TA: Algumas áreas talvez não estejam, pois a veem como uma bofetada nas pretensões britânicas. Mas acredito que bem possa existir uma parte da elite que pode ser que diga: “bem, nos pouparão dinheiro, pararão os subsídios etc.” e a Escócia não produz muita riqueza de todas as formas. Essa é a parte da elite que acredita que a única maneira de sair à frente é efetivamente vender a economia britânica e as cidades do sul aos ricos, a oligarcas de várias nacionalidades: Ucrânia, Rússia, Arábia etc., que dominam extensas partes dos mercados financeiros de Londres hoje em dia. Essa parte da elite, que considera que esse é o futuro, não se importará com nada, apesar do que as pessoas lhes disserem.



JF: O senhor acredita que os unionistas estão blefando sobre a questão da união da moeda?



TA: Creio que estão dando um grande blefe. No entanto, acredito que Alex Salmond mostrará suas cartas: “Se vai se comportar de uma maneira tão mesquinha e ruim, então, a Escócia não terá outra opção senão criar sua própria moeda. De fato, a moeda escocesa já é diferente da inglesa. A Escócia imprime essa moeda. E imprimiremos nossa própria moeda, e se vocês nos tirarem a influência, buscaremos outros caminhos”. Acredito que Salmond deva atuar com muita cautela nesse assunto, e mostrar suas cartas. Não deveria ter medo.



JF: Posso lhe perguntar sobre o elemento histórico em tudo isso? Por que o senhor acredita que a contrarrevolução neoliberal teve tanto êxito na Inglaterra?



TA: Bem, não chegaria a dizer que foi um êxito. Ou, se foi um êxito, é em grande parte graças ao fato de que os sindicatos e o partido trabalhista não assumiram nenhuma luta ou enfrentamento contra isso.
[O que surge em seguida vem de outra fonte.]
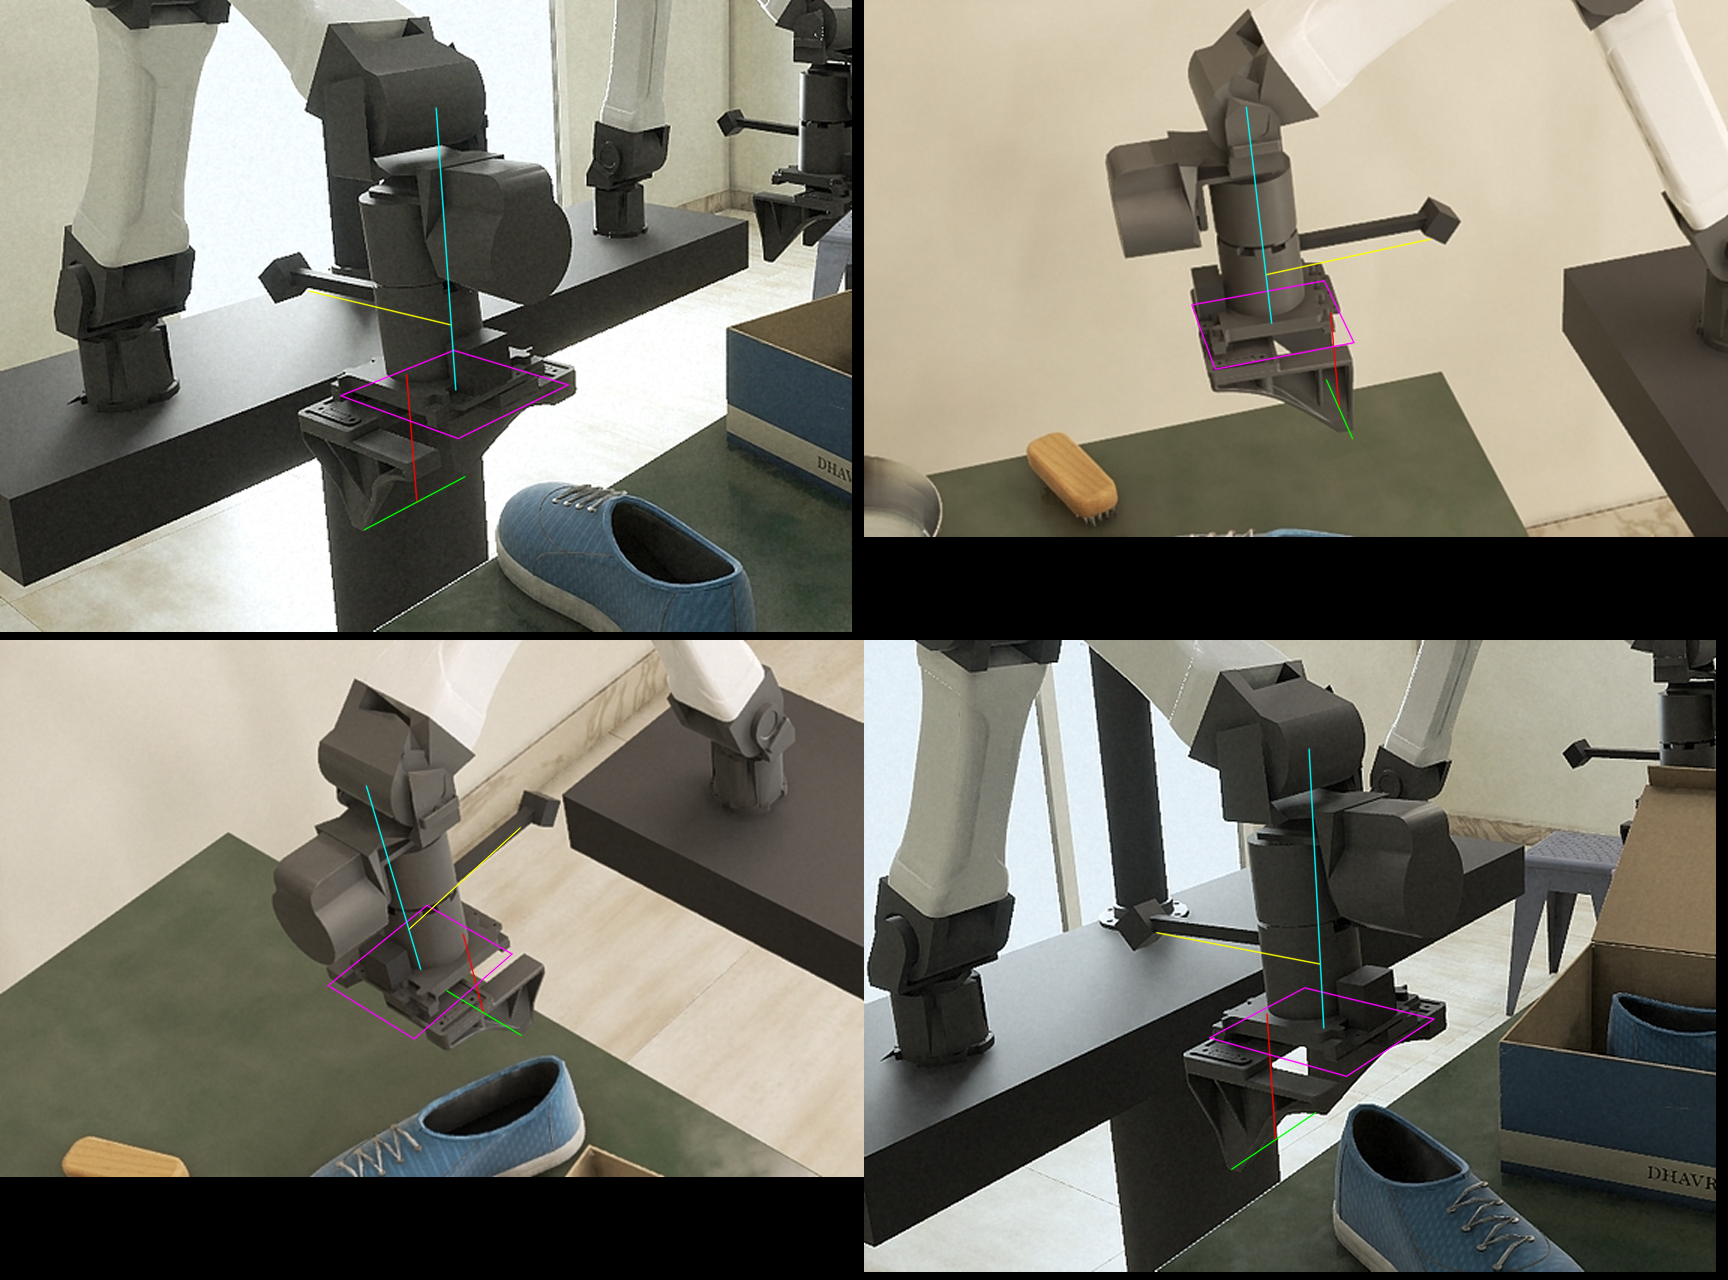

Se você olhar para a América do Sul, inclusive os pequenos países desse continente que enfrentaram o neoliberalismo e que se separaram dele em vários níveis, eles o fizeram graças a enormes movimentos sociais. Desgraçadamente, o movimento sindical britânico se viu tão derrotado após a greve mineira, que simplesmente abandonaram. Não enfrentaram, não lutaram, e certa vez o partido trabalhista efetivamente assassinou a si mesmo ao se converter em New Labour. Então, Tony Blair se converteu no núcleo duro da liderança Thatcherista. E continuou na mesma e velha direção Thatcherista.



Dessa forma, em termos de oferecer alguma alternativa a essas pessoas, o New Labour e os conservadores colaboraram ao dizer que não havia alternativa alguma. E não é que as pessoas os apoiem, especialmente após a quebra de Wall Street em 2008. O que ocorre, de fato, é que eles não apresentaram alternativas.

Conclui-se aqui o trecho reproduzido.